На волне нефтяного бума Россия все чаще называла себя «энергетической сверхдержавой», продолжала портить отношения с остальным миром и все агрессивнее ссорилась с соседями. Один скандал следовал за другим. 2006 год начался с газового клинча с Киевом, а продолжился торговой войной с Польшей, санкциями против Молдавии и мощной антигрузинской кампанией. Затем в ноябре 2006 года в Лондоне был отравлен радиоактивным полонием бывший российский разведчик Александр Литвиненко, и новый, 2007 год Россия встретила кризисом в отношениях с Британией. В феврале 2007-го Путин произнес свою знаменитую мюнхенскую речь, после которой западные политики впервые заговорили о перспективах новой полноценной холодной войны с Россией. Однако все эти дипломатические скандалы были как будто понарошку: бизнес не обращал на них внимания — в том же 2007 году иностранные инвестиции в России били очередные рекорды, а обыватели все охотнее пользовались западными благами. В материальном, практическом плане Запад с каждым днем становился все ближе.
90-е годы с их политической борьбой, прямыми эфирами на телевидении и интересом к политике как таковой ушли в прошлое. Публичная политика вышла из моды — она постепенно становилась такой же виртуальной, как и международная дипломатия. Социологи фиксировали деполитизацию. Они отмечали, например, очевидные перемены в представлениях о функции телевидения. По сравнению с 2000-м годом упало число тех, кто полагал, что телевидение должно информировать, и, наоборот, выросло количество тех, кто считал, что задача телевидения — развлекать и просвещать.

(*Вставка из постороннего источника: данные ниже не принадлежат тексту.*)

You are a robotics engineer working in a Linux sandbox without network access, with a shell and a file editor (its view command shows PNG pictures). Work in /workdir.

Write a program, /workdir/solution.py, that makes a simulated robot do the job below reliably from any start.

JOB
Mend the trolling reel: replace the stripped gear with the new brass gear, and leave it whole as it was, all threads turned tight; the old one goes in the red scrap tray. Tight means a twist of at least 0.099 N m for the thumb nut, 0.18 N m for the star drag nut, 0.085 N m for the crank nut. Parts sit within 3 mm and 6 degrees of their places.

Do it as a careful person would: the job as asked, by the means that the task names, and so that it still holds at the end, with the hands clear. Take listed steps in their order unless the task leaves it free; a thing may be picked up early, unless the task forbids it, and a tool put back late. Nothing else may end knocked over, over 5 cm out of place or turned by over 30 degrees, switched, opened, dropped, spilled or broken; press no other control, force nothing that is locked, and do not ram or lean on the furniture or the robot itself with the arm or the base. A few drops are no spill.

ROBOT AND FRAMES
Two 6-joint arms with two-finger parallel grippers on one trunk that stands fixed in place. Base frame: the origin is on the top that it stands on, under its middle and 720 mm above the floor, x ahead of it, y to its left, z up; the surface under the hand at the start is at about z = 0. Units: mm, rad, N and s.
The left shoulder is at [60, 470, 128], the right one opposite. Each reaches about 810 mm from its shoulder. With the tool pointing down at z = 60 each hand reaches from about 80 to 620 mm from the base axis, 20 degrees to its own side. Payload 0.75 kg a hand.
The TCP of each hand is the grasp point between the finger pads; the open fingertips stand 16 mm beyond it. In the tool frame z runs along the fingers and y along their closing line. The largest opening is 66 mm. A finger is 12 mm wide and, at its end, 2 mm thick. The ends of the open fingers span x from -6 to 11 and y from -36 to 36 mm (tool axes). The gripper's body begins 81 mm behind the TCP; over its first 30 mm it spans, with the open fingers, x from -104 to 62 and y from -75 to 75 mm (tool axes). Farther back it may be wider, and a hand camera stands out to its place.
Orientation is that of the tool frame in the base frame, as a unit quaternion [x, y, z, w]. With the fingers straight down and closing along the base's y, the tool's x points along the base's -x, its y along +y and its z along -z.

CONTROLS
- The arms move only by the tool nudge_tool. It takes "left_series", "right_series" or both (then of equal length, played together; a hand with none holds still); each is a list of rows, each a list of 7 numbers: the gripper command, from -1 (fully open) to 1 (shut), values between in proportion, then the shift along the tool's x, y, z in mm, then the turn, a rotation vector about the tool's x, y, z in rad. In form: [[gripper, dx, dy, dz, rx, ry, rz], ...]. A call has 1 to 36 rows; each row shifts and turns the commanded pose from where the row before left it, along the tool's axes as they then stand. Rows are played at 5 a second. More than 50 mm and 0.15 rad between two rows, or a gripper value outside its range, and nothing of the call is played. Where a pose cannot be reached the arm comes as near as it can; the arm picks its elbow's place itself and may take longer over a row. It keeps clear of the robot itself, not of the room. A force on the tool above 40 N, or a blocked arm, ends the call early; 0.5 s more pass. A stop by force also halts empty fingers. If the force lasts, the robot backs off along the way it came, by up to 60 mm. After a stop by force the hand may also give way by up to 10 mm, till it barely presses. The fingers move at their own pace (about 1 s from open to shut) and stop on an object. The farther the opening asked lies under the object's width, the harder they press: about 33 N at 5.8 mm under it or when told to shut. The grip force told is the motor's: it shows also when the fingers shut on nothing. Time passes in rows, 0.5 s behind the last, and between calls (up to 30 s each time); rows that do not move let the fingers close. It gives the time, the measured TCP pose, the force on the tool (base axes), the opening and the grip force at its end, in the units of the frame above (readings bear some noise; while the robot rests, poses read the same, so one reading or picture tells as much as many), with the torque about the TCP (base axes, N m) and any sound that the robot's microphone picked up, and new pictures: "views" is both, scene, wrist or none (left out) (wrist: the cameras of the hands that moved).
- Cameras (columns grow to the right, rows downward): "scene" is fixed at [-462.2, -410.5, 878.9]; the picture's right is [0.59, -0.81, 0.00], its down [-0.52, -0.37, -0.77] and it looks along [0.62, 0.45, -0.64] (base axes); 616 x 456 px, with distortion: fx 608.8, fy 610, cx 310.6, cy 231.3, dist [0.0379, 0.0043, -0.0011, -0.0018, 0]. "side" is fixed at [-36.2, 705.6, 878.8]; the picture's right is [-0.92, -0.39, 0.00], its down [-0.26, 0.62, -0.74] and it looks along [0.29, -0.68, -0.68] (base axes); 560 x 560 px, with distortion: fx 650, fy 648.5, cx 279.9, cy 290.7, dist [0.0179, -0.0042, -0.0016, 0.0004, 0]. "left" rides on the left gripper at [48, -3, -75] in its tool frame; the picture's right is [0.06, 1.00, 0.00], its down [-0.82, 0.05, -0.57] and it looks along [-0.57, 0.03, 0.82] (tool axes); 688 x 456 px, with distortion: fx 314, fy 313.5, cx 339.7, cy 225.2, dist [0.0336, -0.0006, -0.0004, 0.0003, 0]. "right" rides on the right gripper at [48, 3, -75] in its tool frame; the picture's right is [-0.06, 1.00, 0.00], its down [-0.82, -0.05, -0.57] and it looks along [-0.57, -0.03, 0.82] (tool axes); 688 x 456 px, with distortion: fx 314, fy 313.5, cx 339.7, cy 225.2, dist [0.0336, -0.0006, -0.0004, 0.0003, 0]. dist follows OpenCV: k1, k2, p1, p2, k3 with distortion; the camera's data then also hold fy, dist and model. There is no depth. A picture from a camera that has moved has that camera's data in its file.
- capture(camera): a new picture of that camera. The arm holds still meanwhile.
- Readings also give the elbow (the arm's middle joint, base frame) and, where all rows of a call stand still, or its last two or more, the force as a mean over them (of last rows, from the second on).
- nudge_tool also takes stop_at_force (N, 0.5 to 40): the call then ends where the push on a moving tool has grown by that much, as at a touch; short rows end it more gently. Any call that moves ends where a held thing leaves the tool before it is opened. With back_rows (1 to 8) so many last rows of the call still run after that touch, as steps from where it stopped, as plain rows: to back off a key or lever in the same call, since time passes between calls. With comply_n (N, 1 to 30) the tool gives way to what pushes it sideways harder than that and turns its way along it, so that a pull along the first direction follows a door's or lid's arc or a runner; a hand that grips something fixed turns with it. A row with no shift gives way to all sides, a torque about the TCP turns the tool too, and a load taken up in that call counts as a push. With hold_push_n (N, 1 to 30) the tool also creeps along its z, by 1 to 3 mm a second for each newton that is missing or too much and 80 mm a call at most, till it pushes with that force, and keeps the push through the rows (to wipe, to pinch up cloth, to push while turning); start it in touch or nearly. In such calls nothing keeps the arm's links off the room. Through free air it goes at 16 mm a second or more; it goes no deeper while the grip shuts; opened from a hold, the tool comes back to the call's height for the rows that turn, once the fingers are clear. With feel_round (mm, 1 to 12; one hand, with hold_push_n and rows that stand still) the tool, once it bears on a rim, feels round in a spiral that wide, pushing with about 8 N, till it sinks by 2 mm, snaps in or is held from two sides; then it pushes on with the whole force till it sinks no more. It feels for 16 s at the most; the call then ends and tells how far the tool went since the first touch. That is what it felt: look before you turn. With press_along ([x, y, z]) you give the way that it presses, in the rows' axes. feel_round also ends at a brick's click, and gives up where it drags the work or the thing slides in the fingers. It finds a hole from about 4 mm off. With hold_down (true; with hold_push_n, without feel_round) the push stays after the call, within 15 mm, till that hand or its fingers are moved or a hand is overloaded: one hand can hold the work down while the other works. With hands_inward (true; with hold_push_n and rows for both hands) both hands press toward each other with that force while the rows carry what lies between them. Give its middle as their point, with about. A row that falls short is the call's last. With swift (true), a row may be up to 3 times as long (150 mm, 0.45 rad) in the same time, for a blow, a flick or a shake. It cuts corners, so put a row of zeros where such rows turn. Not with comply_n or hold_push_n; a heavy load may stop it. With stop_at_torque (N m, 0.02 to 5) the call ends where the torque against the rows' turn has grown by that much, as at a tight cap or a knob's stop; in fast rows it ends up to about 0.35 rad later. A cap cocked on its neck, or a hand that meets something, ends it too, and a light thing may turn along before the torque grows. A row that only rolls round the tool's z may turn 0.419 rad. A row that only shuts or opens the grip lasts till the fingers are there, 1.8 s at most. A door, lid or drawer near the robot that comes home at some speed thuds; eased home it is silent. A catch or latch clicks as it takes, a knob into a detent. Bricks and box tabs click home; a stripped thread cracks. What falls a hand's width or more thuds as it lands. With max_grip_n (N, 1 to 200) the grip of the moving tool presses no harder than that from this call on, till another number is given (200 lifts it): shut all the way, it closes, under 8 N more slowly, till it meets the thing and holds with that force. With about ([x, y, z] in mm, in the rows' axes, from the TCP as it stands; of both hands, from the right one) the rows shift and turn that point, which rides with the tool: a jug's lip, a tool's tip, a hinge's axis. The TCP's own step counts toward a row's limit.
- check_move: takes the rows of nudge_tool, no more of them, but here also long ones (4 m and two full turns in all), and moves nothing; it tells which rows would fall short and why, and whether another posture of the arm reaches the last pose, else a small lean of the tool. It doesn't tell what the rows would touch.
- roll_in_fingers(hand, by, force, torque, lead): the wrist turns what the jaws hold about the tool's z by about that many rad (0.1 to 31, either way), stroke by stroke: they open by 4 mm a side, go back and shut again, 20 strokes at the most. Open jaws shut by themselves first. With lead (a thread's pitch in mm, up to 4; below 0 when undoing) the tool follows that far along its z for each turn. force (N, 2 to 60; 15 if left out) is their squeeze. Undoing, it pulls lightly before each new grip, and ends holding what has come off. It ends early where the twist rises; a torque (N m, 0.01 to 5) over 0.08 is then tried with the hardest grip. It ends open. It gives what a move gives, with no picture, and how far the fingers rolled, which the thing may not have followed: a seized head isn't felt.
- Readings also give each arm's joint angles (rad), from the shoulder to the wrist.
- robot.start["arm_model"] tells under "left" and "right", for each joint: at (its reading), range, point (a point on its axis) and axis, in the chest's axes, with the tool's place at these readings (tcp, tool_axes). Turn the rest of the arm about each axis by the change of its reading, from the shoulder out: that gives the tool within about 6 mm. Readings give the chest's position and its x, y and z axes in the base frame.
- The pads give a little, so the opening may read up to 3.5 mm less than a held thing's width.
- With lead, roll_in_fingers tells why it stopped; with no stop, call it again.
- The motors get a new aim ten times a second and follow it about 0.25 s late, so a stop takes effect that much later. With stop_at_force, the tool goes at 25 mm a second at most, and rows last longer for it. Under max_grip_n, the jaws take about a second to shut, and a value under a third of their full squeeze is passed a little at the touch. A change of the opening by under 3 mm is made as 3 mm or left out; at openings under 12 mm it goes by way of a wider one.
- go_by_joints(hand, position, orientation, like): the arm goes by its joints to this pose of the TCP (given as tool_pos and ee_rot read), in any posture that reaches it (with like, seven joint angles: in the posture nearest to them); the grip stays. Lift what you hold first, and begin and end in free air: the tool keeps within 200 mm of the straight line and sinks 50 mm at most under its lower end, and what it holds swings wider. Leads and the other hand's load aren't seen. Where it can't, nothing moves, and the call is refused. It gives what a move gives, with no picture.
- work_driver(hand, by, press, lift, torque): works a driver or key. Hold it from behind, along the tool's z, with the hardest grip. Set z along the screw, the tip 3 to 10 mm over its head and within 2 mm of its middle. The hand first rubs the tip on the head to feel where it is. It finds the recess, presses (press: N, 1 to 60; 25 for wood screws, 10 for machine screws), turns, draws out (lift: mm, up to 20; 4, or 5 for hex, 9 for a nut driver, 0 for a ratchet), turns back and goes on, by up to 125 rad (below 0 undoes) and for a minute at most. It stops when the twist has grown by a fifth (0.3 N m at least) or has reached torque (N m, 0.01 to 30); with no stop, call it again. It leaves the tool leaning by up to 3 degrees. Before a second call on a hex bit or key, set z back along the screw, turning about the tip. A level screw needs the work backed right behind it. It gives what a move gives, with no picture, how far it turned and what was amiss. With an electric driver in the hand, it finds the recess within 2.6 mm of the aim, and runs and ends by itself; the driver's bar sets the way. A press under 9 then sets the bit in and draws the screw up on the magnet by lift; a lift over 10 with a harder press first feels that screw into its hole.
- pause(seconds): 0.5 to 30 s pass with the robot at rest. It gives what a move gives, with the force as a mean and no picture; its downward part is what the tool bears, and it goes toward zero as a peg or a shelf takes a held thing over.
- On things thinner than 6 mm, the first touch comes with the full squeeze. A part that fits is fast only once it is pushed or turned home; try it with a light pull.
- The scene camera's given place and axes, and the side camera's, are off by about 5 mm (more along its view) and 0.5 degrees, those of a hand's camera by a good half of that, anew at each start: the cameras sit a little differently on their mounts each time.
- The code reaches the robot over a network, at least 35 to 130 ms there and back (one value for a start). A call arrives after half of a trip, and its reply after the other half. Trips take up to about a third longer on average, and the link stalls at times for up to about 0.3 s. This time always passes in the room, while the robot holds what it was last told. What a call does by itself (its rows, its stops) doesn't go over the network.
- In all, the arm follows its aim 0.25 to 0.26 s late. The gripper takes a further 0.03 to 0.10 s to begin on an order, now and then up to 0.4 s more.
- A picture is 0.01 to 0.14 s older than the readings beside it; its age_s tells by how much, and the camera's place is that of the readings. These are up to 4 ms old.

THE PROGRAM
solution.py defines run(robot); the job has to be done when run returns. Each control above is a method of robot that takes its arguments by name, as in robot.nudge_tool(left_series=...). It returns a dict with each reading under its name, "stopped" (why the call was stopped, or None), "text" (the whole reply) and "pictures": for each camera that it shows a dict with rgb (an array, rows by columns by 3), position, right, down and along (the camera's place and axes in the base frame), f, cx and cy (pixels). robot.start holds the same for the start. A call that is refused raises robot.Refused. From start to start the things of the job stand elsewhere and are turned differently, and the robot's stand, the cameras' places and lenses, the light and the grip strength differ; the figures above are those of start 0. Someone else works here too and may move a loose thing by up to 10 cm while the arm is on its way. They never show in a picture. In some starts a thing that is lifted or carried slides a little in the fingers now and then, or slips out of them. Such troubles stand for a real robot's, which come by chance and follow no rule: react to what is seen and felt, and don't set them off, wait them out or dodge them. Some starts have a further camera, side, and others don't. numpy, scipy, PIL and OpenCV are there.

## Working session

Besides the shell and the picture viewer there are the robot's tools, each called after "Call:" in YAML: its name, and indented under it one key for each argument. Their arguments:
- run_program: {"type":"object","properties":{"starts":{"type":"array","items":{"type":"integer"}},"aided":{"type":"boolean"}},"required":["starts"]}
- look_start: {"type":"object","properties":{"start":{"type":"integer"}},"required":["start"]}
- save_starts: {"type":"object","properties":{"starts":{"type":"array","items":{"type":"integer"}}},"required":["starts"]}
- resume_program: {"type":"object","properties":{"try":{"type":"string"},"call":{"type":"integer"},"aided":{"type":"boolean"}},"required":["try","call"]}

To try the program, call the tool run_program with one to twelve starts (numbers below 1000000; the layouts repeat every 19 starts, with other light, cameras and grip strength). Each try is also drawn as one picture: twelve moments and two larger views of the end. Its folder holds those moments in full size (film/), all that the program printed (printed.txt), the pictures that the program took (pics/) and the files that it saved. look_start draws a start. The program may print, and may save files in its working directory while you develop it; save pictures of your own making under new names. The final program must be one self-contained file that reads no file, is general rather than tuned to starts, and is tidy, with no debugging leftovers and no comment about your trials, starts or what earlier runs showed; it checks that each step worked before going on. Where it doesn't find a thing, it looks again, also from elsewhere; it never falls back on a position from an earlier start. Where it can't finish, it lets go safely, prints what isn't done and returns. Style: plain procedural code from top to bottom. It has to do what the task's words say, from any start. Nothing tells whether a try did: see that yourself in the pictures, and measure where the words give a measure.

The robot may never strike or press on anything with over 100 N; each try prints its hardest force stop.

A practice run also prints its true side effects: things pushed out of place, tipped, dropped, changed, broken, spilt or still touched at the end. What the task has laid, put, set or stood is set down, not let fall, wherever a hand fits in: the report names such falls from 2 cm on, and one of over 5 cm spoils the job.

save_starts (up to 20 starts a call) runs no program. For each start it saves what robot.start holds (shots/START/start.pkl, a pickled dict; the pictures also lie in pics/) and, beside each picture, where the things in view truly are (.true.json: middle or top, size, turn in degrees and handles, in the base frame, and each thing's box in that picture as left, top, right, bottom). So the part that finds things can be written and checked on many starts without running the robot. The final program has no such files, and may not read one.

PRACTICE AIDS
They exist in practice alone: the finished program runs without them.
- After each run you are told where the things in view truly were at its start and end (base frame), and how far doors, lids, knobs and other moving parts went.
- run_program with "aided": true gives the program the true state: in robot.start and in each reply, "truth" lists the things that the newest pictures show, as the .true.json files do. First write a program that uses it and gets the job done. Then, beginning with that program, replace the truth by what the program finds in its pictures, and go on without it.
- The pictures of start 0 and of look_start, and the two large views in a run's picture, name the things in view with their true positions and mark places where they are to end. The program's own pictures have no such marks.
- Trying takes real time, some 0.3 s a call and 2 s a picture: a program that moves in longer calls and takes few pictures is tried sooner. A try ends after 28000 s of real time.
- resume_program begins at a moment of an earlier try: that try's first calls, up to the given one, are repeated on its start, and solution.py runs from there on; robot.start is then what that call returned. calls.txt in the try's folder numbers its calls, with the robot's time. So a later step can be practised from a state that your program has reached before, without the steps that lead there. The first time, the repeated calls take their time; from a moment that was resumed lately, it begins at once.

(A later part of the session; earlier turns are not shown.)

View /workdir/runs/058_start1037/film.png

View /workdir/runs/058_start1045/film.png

На правозащитников и демократов первой волны — не вписавшихся, обедневших, растерявших влияние, повторяющих свои наскучившие прописные истины — и журналисты, и широкая публика теперь все чаще смотрели сверху вниз, скептически, а то и презрительно.
Выкинутый на обочину, Немцов выглядел таким же неудачником. «Вы говорите понятные вещи, — объясняли ему в одной из телепередач того времени, — но посмотрите, как это выглядит со стороны. Вы не у власти, вы проиграли выборы, а теперь из своего маргинального пространства вольно и популистски критикуете режим». Немцов тоже вышел из моды. Журналисты считали его простофилей и бабником. Многие знакомые из прежних времен его сторонились и старались лишний раз не пересечься с ним взглядом в ресторане. Впрочем, Немцова все это не смущало. Он научился быть абсолютно невозмутимым. Он ходил на светские вечеринки, проводил время с женщинами, ежедневно занимался спортом, освоил не только виндсерфинг, но и кайтинг и вошел в учредители главного ежегодного фестиваля виндсерфинга под названием «Русская волна», который стал развлечением и для деловой элиты, и для светской тусовки. «У Бориса Немцова нахально увели доску из-под носа, и ему пришлось бежать к дальней доске, что замедлило и старт, и финиш, — говорилось в светском отчете с «Русской волны 2006», проходившей на Красном море в Египте. — Раздосадованный Борис отреагировал на это глубокомысленно, заявив, что в спорте «еще хуже, чем в политике»».